Соседство святой Софии и Ипподрома в Константинополе было наглядным символом этого единства. Некогда Ипподром вызывал резкую критику отцов церкви: Иоанн Златоуст осуждал ристания и шумную толпу, увлекающуюся бешеной скачкой,— и все-таки рожденные Ипподромом образы и метафоры вновь и вновь прорываются в его проповедях: «возничий истины», «кони господа». И даже евангелие представляется ему колесницей, запряженной четверкой белых коней (он имеет в виду четверых евангелистов!) и мчащейся наперегонки с черной квадригой диавола. В X в. церковь смирилась с плотской страстностью Ипподрома: перед началом состязаний возничий направлялись в храм, зажигали свечи, причащались.
Единство верха и низа проявлялось в страстной тяге общества, воспитанного в принципах душеполезности, к самой грубой материальности. Обмирщение монашества было не случайным пороком, не забвением правил, установленных в IV в.
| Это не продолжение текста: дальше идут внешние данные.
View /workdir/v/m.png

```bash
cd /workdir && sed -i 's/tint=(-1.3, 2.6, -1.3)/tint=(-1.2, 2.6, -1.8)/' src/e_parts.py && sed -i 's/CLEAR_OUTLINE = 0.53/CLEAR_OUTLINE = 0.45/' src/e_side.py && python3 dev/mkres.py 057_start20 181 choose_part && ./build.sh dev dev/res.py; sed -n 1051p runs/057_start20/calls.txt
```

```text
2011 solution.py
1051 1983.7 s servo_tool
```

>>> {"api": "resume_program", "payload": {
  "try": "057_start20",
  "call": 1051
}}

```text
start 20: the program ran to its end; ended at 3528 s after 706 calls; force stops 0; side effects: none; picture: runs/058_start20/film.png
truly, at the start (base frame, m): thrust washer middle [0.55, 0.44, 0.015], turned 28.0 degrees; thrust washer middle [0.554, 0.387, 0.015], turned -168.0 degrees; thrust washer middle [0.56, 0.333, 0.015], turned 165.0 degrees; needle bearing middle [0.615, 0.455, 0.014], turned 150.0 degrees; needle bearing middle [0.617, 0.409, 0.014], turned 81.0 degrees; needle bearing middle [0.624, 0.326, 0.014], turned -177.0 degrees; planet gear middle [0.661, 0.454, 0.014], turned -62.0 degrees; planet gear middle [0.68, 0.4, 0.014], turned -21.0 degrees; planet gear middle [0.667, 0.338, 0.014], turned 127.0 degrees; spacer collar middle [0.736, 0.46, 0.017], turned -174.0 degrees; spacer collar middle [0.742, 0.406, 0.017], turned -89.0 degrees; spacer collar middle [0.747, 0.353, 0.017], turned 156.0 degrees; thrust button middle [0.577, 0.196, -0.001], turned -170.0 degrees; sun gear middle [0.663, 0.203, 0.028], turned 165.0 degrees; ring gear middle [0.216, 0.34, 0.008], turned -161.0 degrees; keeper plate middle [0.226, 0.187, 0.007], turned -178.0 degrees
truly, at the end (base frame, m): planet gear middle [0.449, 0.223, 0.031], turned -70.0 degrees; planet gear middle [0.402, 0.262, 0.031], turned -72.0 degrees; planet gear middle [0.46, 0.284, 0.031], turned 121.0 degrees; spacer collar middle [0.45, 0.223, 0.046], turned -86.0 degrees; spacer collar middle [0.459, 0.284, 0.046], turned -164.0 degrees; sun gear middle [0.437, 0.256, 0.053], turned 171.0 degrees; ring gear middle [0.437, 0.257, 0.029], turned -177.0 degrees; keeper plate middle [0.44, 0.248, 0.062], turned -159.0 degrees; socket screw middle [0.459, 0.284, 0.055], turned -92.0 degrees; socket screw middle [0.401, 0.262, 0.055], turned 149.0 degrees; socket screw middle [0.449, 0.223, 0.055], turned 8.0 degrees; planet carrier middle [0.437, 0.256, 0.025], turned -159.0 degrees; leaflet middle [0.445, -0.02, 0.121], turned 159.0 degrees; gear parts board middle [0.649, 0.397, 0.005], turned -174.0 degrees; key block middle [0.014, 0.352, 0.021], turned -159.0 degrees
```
Василием Великим для киновий, но закономерным противовесом идеалу духовности: те, кому наддлежало на земле являть образец ангельского общественного устройства, от поколения к поколению оказывались стяжателями, чревоугодниками, гордецами, развратниками. Духовности богослужения противостояла распущенная грубость цирковых представлений с их ристаниями, солеными остротами клоунов и дрессировщиков медведей, с культом физической силы и ловкости в выступлениях акробатов. Раскованными были и карнавальные шествия ряженых во время праздника (языческого по свому происхождению) брумалий, с которым тщетно пытаяась бороться церковь еще в XII в., и корпоративные торжества, вроде шествия школяров, описанного Христофором Митиленским. И как характерно для средневекового человека то обнажение двойственности праздника, какое обнаруживается у Христофора: он рассказывает, что видел на следующий день, как был подвергнут порке тот, кто во время торжественной процессии шествовал в короне, наподобие царской.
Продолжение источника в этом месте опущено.